Marchés, tendances et perspectives précieuses sur le monde du commerce extérieur : autour d’une tasse de café avec le CEO de KOCH, Nicolas Menge.
Comment le secteur de l’exportation évoluera à l’avenir et pourquoi l’esprit pionnier reste aujourd’hui essentiel.
Monsieur Menge, comment êtes-vous arrivé dans le commerce extérieur ?
À l’époque, la phase d’orientation n’a pas été simple. Je voulais en fait devenir menuisier ou étudier le sport. Mais mon père m’a convaincu que mon goût pour les langues, mon sens de la communication et mon intérêt pour d’autres cultures pourraient être mieux mis à profit dans le commerce extérieur que dans un gymnase ou derrière une scie à ruban.
Mon mentor dans mon entreprise formatrice avait encore un véritable esprit pionnier : un seul téléphone sur son bureau et, sans beaucoup de correspondance écrite, il gardait ses clients sous contrôle. Cela m’a impressionné. En tant qu’apprenti, j’ai ensuite dû effectuer mon premier voyage à l’étranger. Je suis allé en Iran, et les expériences que j’ai pu y vivre m’ont marqué. Peu importe la culture à laquelle on s’intéresse, au final, ce sont les relations humaines qui font la force d’un commerce solide et durable. C’est toujours le cas aujourd’hui.
Comment le commerce extérieur a-t-il évolué à l’ère de la mondialisation ?
L’époque où l’on embarquait sur un bateau bananier pour l’Amérique du Sud afin d’y conclure des affaires en personne est définitivement révolue. Avec la mondialisation et les nouveaux moyens de communication, le commerce extérieur classique est devenu beaucoup plus anonyme. Aujourd’hui, tout le monde peut acheter ou vendre des marchandises partout dans le monde. D’un autre côté – et c’est aussi là une opportunité pour nous – les affaires exigent de plus en plus un service direct auprès du client. Celui-ci complète le simple facteur buy-and-sell par une composante essentielle : grâce à une collaboration plus étroite, il devient automatiquement possible de mieux connaître le client.
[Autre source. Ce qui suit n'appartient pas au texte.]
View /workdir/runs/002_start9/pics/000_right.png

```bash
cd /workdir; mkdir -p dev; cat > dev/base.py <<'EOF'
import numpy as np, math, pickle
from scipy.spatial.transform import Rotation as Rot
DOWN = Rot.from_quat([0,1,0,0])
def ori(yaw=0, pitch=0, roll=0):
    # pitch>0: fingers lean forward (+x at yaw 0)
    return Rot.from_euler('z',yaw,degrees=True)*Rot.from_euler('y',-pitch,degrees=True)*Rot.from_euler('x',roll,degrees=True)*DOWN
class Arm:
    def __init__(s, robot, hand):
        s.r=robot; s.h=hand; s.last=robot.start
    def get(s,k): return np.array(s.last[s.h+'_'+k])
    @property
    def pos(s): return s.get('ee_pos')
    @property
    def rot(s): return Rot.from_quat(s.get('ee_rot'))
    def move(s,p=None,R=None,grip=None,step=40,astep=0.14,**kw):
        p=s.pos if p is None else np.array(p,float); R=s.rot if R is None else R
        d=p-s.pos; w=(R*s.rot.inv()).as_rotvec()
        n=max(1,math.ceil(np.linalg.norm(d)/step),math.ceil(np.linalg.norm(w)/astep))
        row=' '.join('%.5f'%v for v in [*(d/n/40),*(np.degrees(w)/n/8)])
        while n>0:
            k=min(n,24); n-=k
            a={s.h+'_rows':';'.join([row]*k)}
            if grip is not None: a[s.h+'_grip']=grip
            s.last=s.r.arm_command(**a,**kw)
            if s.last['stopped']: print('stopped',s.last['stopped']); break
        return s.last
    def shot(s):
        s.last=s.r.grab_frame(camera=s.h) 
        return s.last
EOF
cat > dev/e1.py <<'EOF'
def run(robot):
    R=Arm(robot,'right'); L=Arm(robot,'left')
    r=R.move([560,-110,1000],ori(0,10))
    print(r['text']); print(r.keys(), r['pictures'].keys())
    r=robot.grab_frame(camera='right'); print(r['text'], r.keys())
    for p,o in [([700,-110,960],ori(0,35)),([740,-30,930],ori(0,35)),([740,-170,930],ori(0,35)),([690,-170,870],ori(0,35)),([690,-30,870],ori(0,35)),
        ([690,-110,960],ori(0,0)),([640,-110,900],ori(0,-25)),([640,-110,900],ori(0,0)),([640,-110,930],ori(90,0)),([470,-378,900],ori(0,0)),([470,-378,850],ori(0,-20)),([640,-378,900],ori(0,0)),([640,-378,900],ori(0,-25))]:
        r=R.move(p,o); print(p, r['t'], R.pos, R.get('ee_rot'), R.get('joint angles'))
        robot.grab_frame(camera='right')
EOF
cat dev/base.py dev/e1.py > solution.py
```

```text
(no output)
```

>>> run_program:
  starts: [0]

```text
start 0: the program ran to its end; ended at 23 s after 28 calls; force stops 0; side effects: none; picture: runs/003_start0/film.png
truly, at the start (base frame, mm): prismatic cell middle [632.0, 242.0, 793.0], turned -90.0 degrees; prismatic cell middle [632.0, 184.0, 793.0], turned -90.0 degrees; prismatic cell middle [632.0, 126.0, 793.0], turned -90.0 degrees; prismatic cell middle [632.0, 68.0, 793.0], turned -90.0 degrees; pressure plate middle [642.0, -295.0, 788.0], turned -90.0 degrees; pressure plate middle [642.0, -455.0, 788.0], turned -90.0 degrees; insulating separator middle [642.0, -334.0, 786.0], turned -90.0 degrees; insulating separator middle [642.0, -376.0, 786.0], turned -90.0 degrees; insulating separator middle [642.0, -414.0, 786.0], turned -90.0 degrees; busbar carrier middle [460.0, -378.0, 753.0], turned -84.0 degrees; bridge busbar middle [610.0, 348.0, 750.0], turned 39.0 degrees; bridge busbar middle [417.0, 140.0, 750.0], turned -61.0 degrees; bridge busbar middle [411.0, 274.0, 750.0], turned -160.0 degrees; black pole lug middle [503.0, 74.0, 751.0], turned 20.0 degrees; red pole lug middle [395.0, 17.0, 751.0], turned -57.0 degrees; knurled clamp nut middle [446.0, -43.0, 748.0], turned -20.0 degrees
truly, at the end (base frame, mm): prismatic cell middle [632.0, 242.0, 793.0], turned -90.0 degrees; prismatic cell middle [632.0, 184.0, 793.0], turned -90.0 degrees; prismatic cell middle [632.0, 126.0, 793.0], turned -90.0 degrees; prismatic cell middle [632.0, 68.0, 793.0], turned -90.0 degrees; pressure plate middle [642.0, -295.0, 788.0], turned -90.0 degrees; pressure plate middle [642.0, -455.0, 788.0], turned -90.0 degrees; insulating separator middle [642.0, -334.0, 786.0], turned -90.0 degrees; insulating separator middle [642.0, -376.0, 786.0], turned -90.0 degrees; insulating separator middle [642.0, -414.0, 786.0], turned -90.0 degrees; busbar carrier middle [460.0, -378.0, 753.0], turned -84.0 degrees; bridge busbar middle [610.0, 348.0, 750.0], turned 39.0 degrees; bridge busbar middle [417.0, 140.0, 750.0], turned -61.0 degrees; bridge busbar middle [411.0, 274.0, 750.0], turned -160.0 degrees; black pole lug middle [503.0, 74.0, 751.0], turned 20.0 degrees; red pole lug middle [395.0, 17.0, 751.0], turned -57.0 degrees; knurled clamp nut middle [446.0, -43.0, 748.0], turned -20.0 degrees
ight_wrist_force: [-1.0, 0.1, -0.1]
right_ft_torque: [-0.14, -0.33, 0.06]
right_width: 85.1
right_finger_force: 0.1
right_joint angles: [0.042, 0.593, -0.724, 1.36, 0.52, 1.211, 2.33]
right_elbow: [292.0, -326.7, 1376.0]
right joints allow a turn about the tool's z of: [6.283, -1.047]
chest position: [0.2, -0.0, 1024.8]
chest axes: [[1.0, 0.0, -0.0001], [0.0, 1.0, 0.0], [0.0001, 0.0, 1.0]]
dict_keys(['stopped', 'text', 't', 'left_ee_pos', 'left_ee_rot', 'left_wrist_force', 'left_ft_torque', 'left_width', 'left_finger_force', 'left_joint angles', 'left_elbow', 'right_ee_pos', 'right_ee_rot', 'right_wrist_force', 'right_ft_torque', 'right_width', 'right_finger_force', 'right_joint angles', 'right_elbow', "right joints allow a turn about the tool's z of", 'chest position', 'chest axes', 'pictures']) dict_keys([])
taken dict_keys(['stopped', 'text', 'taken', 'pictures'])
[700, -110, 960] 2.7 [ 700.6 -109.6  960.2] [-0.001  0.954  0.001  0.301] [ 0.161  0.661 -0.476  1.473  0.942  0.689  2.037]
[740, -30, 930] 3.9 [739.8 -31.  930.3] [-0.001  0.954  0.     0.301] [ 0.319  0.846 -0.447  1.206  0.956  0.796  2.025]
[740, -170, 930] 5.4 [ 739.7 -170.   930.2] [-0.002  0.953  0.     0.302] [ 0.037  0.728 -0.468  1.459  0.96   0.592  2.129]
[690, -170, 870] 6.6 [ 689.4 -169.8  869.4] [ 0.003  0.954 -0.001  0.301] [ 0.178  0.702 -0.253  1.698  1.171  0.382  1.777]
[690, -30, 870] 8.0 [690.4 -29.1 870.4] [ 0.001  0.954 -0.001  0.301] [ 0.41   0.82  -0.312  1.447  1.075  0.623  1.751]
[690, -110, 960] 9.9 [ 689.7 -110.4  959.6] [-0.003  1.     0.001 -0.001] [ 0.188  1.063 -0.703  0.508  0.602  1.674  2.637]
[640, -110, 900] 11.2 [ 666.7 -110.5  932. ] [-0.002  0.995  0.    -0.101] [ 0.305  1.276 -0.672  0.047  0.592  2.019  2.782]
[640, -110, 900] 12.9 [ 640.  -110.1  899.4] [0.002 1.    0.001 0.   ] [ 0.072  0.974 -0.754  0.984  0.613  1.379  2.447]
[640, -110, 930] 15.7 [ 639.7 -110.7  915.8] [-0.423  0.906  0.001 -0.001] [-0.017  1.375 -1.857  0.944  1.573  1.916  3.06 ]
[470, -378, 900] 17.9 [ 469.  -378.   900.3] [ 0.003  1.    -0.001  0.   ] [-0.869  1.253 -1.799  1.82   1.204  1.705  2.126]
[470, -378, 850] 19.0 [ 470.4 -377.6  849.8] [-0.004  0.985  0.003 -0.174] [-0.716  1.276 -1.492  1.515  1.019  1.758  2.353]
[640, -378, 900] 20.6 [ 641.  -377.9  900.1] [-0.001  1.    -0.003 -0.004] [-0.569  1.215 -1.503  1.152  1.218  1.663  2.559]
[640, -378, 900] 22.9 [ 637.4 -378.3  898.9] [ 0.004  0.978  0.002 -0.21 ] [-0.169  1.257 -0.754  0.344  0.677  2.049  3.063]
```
Le KYC fait d’ailleurs partie des exigences imposées par les directives de conformité.

« Les pays industrialisés doivent garantir la durabilité. »
Mot-clé conformité : les directives, de plus en plus strictes, ne constituent-elles pas plutôt un facteur perturbateur pour les processus commerciaux habituels ?
Les directives de conformité sont nécessaires. Nous vivons dans un monde déséquilibré et, selon moi, les pays industrialisés doivent garantir la durabilité. Qu’il s’agisse de la loi sur le devoir de vigilance dans la chaîne d’approvisionnement, d’un contrôle plus précis des obligations d’autorisation d’exportation ou du fait de faire vivre le Code of Conduct par ses collègues et collaborateurs.
Tout cela doit conduire à une prise de conscience plus respectueuse des ressources et à un sens de la justice, capable de faire en sorte que, par exemple, les sites de production dans les pays émergents offrent de meilleures conditions de travail aux personnes. Bien entendu, la mise en œuvre interne des exigences de conformité en constante évolution est un travail à plein temps. Mais c’est une contribution que nous devons et pouvons apporter.

Où voyez-vous le commerce extérieur dans 20 ans ?
Un commerçant international doit faire preuve d’esprit pionnier. Cette guilde particulière a toujours été capable de s’adapter à différentes conditions et de se réinventer en permanence. C’est presque darwinien. Lorsqu’un pays introduit de nouveaux obstacles commerciaux, le commerce extérieur s’adapte. Lorsqu’il y a de nouvelles réglementations en matière de conformité, le commerce extérieur les met en œuvre. Lorsque les prix deviennent plus transparents grâce à la mondialisation, les concepts sont adaptés en conséquence. La situation géopolitique en constante évolution dans de nombreux pays exige un haut niveau de flexibilité. Il ne faut pas oublier que nous sommes aussi le lien entre les cultures. Tant qu’il y aura des frontières, il y aura toujours du commerce extérieur.
Qu’est-ce qui fait de KOCH Consulting + Export un prestataire de services particulier et quels objectifs poursuivez-vous avec KOCH ?
Notre marque de fabrique est la relation personnelle aussi bien avec nos clients qu’avec nos fournisseurs. Nous mettons les deux parties en relation et veillons ainsi à une compréhension mutuelle dans le cadre des projets. De plus, nous avons un taux de rotation du personnel très faible. Si vous nous appelez à nouveau dans cinq ans, vous aurez le même interlocuteur au téléphone. Cela crée une base de confiance.
Notre objectif est de continuer à développer notre accompagnement client durable et transparent, d’ouvrir de nouveaux marchés et de conserver notre base solide.